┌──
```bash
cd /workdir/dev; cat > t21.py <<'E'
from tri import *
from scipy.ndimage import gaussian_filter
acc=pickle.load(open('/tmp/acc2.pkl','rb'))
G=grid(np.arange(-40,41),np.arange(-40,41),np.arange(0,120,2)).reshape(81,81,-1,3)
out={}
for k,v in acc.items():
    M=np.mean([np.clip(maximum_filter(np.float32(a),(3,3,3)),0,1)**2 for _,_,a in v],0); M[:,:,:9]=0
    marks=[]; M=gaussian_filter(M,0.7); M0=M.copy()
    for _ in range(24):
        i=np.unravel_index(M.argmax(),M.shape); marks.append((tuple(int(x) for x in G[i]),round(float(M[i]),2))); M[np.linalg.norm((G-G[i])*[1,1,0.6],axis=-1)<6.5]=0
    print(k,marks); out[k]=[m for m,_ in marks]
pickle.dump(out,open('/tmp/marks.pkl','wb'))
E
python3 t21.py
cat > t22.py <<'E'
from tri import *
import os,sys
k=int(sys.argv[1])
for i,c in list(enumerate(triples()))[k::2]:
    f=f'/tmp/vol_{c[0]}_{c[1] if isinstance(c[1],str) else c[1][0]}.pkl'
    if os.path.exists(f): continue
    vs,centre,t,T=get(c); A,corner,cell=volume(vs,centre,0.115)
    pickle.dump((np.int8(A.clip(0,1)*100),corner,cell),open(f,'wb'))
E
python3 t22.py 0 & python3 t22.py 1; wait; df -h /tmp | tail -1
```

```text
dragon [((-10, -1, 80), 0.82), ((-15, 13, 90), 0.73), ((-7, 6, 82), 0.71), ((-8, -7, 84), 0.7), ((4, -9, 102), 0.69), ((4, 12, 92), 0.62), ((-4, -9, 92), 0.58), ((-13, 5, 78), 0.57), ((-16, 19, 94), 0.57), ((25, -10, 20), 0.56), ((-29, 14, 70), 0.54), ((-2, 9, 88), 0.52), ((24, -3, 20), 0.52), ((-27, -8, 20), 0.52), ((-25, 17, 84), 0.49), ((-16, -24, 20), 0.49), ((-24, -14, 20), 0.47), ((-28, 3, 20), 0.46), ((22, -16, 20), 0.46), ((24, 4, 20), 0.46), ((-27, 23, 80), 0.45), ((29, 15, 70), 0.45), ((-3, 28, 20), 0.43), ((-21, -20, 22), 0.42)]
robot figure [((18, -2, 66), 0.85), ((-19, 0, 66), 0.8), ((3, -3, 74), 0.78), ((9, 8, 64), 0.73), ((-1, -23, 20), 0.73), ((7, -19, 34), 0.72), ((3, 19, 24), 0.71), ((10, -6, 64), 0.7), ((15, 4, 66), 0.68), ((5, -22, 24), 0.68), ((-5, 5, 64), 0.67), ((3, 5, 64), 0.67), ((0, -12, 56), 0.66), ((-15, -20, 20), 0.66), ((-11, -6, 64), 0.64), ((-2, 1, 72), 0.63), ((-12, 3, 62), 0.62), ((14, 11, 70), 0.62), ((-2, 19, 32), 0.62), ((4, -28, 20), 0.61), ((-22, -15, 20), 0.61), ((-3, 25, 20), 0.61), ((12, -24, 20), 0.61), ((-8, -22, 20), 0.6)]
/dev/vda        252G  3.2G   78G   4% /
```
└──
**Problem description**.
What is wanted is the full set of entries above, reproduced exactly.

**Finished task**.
```bash
cd /workdir/dev; cat > t21.py <<'E'
from tri import *
from scipy.ndimage import gaussian_filter
acc=pickle.load(open('/tmp/acc2.pkl','rb'))
G=grid(np.arange(-40,41),np.arange(-40,41),np.arange(0,120,2)).reshape(81,81,-1,3)
out={}
for k,v in acc.items():
    M=np.mean([np.clip(maximum_filter(np.float32(a),(3,3,3)),0,1)**2 for _,_,a in v],0); M[:,:,:9]=0
    marks=[]; M=gaussian_filter(M,0.7); M0=M.copy()
    for _ in range(24):
        i=np.unravel_index(M.argmax(),M.shape); marks.append((tuple(int(x) for x in G[i]),round(float(M[i]),2))); M[np.linalg.norm((G-G[i])*[1,1,0.6],axis=-1)<6.5]=0
    print(k,marks); out[k]=[m for m,_ in marks]
pickle.dump(out,open('/tmp/marks.pkl','wb'))
E
python3 t21.py
cat > t22.py <<'E'
from tri import *
import os,sys
k=int(sys.argv[1])
for i,c in list(enumerate(triples()))[k::2]:
    f=f'/tmp/vol_{c[0]}_{c[1] if isinstance(c[1],str) else c[1][0]}.pkl'
    if os.path.exists(f): continue
    vs,centre,t,T=get(c); A,corner,cell=volume(vs,centre,0.115)
    pickle.dump((np.int8(A.clip(0,1)*100),corner,cell),open(f,'wb'))
E
python3 t22.py 0 & python3 t22.py 1; wait; df -h /tmp | tail -1
```

```text
dragon [((-10, -1, 80), 0.82), ((-15, 13, 90), 0.73), ((-7, 6, 82), 0.71), ((-8, -7, 84), 0.7), ((4, -9, 102), 0.69), ((4, 12, 92), 0.62), ((-4, -9, 92), 0.58), ((-13, 5, 78), 0.57), ((-16, 19, 94), 0.57), ((25, -10, 20), 0.56), ((-29, 14, 70), 0.54), ((-2, 9, 88), 0.52), ((24, -3, 20), 0.52), ((-27, -8, 20), 0.52), ((-25, 17, 84), 0.49), ((-16, -24, 20), 0.49), ((-24, -14, 20), 0.47), ((-28, 3, 20), 0.46), ((22, -16, 20), 0.46), ((24, 4, 20), 0.46), ((-27, 23, 80), 0.45), ((29, 15, 70), 0.45), ((-3, 28, 20), 0.43), ((-21, -20, 22), 0.42)]
robot figure [((18, -2, 66), 0.85), ((-19, 0, 66), 0.8), ((3, -3, 74), 0.78), ((9, 8, 64), 0.73), ((-1, -23, 20), 0.73), ((7, -19, 34), 0.72), ((3, 19, 24), 0.71), ((10, -6, 64), 0.7), ((15, 4, 66), 0.68), ((5, -22, 24), 0.68), ((-5, 5, 64), 0.67), ((3, 5, 64), 0.67), ((0, -12, 56), 0.66), ((-15, -20, 20), 0.66), ((-11, -6, 64), 0.64), ((-2, 1, 72), 0.63), ((-12, 3, 62), 0.62), ((14, 11, 70), 0.62), ((-2, 19, 32), 0.62), ((4, -28, 20), 0.61), ((-22, -15, 20), 0.61), ((-3, 25, 20), 0.61), ((12, -24, 20), 0.61), ((-8, -22, 20), 0.6)]
/dev/vda        252G  3.2G   78G   4% /
```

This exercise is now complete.